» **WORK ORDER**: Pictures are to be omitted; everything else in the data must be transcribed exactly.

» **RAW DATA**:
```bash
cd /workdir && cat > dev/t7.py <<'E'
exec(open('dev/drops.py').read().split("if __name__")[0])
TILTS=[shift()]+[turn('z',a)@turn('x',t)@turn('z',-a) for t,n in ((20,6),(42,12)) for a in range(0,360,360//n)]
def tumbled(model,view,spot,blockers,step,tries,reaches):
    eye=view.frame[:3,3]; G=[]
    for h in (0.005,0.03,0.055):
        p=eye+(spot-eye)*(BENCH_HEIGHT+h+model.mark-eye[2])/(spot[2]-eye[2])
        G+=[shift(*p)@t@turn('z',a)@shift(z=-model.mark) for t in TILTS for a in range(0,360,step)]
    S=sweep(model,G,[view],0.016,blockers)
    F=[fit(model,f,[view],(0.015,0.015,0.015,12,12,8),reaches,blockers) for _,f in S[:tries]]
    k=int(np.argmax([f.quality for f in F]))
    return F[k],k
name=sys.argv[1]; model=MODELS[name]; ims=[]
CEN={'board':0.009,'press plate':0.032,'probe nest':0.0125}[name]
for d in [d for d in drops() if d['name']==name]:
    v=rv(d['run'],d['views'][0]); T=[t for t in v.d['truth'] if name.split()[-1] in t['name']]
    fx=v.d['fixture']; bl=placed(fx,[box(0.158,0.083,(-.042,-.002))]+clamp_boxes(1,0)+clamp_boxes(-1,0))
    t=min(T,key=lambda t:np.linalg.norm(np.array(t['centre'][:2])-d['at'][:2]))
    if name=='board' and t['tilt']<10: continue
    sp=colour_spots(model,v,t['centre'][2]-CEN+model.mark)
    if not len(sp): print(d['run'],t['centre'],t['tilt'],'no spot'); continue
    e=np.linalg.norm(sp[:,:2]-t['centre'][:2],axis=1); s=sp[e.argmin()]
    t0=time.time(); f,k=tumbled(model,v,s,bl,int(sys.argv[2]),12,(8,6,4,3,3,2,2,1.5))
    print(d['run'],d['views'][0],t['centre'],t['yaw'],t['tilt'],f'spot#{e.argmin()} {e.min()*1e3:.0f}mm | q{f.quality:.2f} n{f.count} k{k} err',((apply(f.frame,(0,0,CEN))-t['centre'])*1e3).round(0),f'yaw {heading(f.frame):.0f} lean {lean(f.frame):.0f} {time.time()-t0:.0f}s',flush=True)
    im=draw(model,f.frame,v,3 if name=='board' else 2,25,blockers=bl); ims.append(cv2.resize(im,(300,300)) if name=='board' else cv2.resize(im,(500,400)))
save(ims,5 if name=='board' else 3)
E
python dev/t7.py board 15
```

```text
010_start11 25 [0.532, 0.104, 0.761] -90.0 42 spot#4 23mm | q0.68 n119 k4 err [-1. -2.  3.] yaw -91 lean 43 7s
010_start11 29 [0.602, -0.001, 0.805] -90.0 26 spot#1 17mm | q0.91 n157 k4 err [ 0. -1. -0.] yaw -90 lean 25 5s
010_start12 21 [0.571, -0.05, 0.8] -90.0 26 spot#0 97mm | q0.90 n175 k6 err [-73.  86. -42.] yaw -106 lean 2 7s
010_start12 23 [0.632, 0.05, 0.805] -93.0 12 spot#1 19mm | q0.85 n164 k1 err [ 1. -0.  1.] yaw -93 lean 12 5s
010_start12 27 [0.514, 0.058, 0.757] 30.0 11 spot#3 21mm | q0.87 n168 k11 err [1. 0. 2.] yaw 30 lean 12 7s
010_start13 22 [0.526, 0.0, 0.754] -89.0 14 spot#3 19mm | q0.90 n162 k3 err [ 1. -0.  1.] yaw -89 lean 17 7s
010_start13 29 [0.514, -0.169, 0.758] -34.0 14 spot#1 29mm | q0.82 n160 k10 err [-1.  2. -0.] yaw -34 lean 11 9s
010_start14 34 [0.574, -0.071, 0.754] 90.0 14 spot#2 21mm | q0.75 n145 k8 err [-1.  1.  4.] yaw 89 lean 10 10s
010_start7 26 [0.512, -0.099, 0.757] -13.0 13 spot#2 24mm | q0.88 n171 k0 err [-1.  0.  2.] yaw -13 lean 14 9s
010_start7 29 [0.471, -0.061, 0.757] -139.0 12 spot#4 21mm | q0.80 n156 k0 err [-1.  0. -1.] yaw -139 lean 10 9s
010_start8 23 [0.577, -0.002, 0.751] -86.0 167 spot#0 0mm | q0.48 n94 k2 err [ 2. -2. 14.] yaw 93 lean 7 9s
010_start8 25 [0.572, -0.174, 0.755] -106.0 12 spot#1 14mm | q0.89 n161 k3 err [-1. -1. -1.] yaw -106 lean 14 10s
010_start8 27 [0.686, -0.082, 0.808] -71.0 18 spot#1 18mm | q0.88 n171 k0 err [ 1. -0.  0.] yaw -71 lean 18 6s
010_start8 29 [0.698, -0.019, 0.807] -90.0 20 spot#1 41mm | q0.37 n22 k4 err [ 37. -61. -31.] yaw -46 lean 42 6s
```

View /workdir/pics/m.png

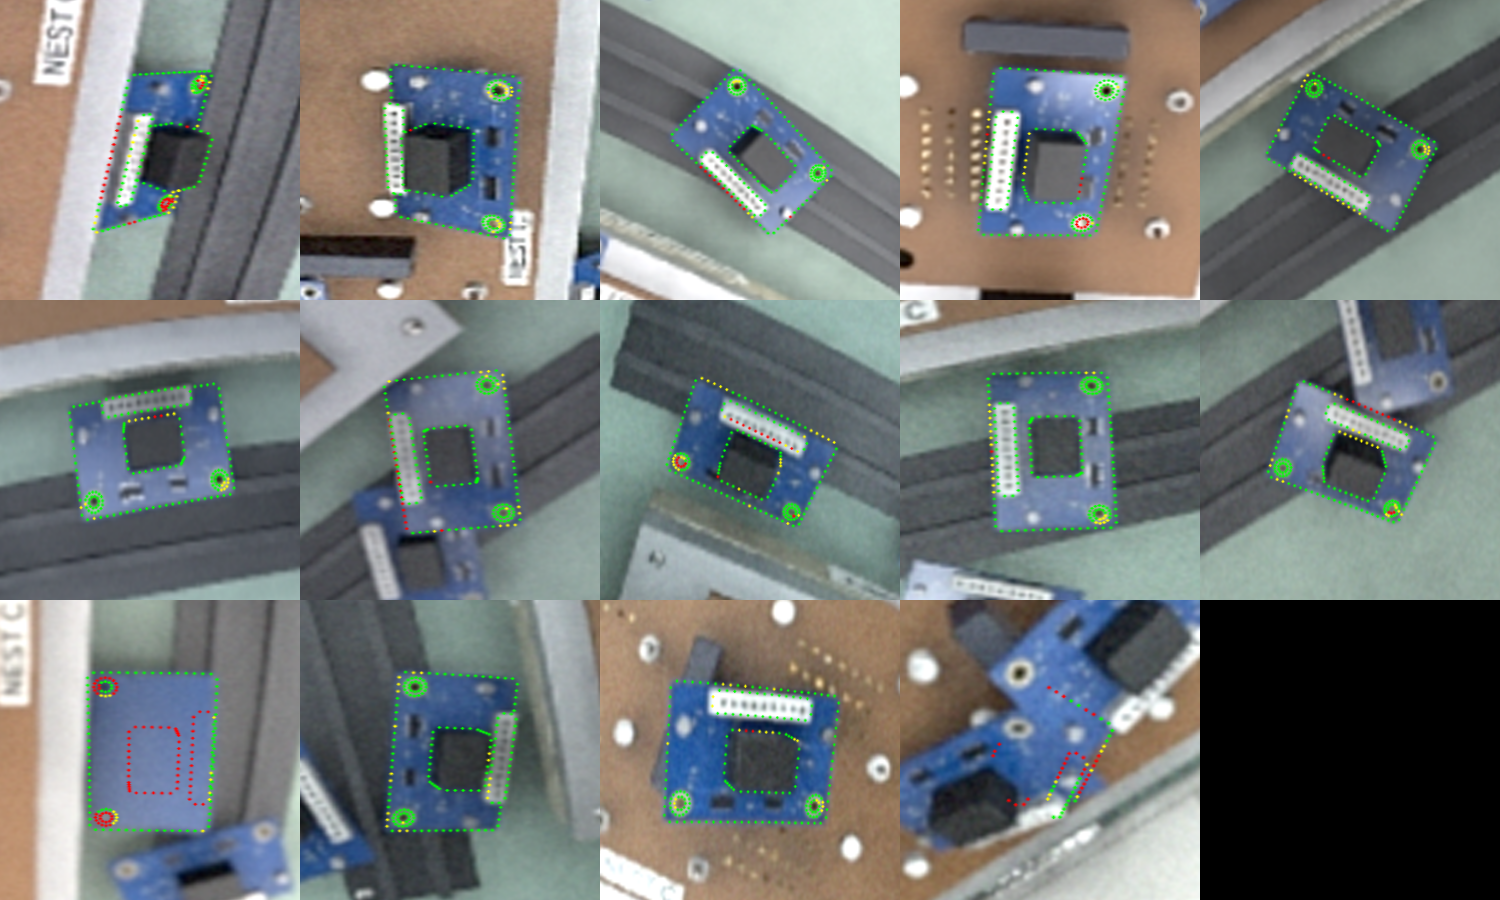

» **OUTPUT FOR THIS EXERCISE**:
```bash
cd /workdir && cat > dev/t7.py <<'E'
exec(open('dev/drops.py').read().split("if __name__")[0])
TILTS=[shift()]+[turn('z',a)@turn('x',t)@turn('z',-a) for t,n in ((20,6),(42,12)) for a in range(0,360,360//n)]
def tumbled(model,view,spot,blockers,step,tries,reaches):
    eye=view.frame[:3,3]; G=[]
    for h in (0.005,0.03,0.055):
        p=eye+(spot-eye)*(BENCH_HEIGHT+h+model.mark-eye[2])/(spot[2]-eye[2])
        G+=[shift(*p)@t@turn('z',a)@shift(z=-model.mark) for t in TILTS for a in range(0,360,step)]
    S=sweep(model,G,[view],0.016,blockers)
    F=[fit(model,f,[view],(0.015,0.015,0.015,12,12,8),reaches,blockers) for _,f in S[:tries]]
    k=int(np.argmax([f.quality for f in F]))
    return F[k],k
name=sys.argv[1]; model=MODELS[name]; ims=[]
CEN={'board':0.009,'press plate':0.032,'probe nest':0.0125}[name]
for d in [d for d in drops() if d['name']==name]:
    v=rv(d['run'],d['views'][0]); T=[t for t in v.d['truth'] if name.split()[-1] in t['name']]
    fx=v.d['fixture']; bl=placed(fx,[box(0.158,0.083,(-.042,-.002))]+clamp_boxes(1,0)+clamp_boxes(-1,0))
    t=min(T,key=lambda t:np.linalg.norm(np.array(t['centre'][:2])-d['at'][:2]))
    if name=='board' and t['tilt']<10: continue
    sp=colour_spots(model,v,t['centre'][2]-CEN+model.mark)
    if not len(sp): print(d['run'],t['centre'],t['tilt'],'no spot'); continue
    e=np.linalg.norm(sp[:,:2]-t['centre'][:2],axis=1); s=sp[e.argmin()]
    t0=time.time(); f,k=tumbled(model,v,s,bl,int(sys.argv[2]),12,(8,6,4,3,3,2,2,1.5))
    print(d['run'],d['views'][0],t['centre'],t['yaw'],t['tilt'],f'spot#{e.argmin()} {e.min()*1e3:.0f}mm | q{f.quality:.2f} n{f.count} k{k} err',((apply(f.frame,(0,0,CEN))-t['centre'])*1e3).round(0),f'yaw {heading(f.frame):.0f} lean {lean(f.frame):.0f} {time.time()-t0:.0f}s',flush=True)
    im=draw(model,f.frame,v,3 if name=='board' else 2,25,blockers=bl); ims.append(cv2.resize(im,(300,300)) if name=='board' else cv2.resize(im,(500,400)))
save(ims,5 if name=='board' else 3)
E
python dev/t7.py board 15
```

```text
010_start11 25 [0.532, 0.104, 0.761] -90.0 42 spot#4 23mm | q0.68 n119 k4 err [-1. -2.  3.] yaw -91 lean 43 7s
010_start11 29 [0.602, -0.001, 0.805] -90.0 26 spot#1 17mm | q0.91 n157 k4 err [ 0. -1. -0.] yaw -90 lean 25 5s
010_start12 21 [0.571, -0.05, 0.8] -90.0 26 spot#0 97mm | q0.90 n175 k6 err [-73.  86. -42.] yaw -106 lean 2 7s
010_start12 23 [0.632, 0.05, 0.805] -93.0 12 spot#1 19mm | q0.85 n164 k1 err [ 1. -0.  1.] yaw -93 lean 12 5s
010_start12 27 [0.514, 0.058, 0.757] 30.0 11 spot#3 21mm | q0.87 n168 k11 err [1. 0. 2.] yaw 30 lean 12 7s
010_start13 22 [0.526, 0.0, 0.754] -89.0 14 spot#3 19mm | q0.90 n162 k3 err [ 1. -0.  1.] yaw -89 lean 17 7s
010_start13 29 [0.514, -0.169, 0.758] -34.0 14 spot#1 29mm | q0.82 n160 k10 err [-1.  2. -0.] yaw -34 lean 11 9s
010_start14 34 [0.574, -0.071, 0.754] 90.0 14 spot#2 21mm | q0.75 n145 k8 err [-1.  1.  4.] yaw 89 lean 10 10s
010_start7 26 [0.512, -0.099, 0.757] -13.0 13 spot#2 24mm | q0.88 n171 k0 err [-1.  0.  2.] yaw -13 lean 14 9s
010_start7 29 [0.471, -0.061, 0.757] -139.0 12 spot#4 21mm | q0.80 n156 k0 err [-1.  0. -1.] yaw -139 lean 10 9s
010_start8 23 [0.577, -0.002, 0.751] -86.0 167 spot#0 0mm | q0.48 n94 k2 err [ 2. -2. 14.] yaw 93 lean 7 9s
010_start8 25 [0.572, -0.174, 0.755] -106.0 12 spot#1 14mm | q0.89 n161 k3 err [-1. -1. -1.] yaw -106 lean 14 10s
010_start8 27 [0.686, -0.082, 0.808] -71.0 18 spot#1 18mm | q0.88 n171 k0 err [ 1. -0.  0.] yaw -71 lean 18 6s
010_start8 29 [0.698, -0.019, 0.807] -90.0 20 spot#1 41mm | q0.37 n22 k4 err [ 37. -61. -31.] yaw -46 lean 42 6s
```

View /workdir/pics/m.png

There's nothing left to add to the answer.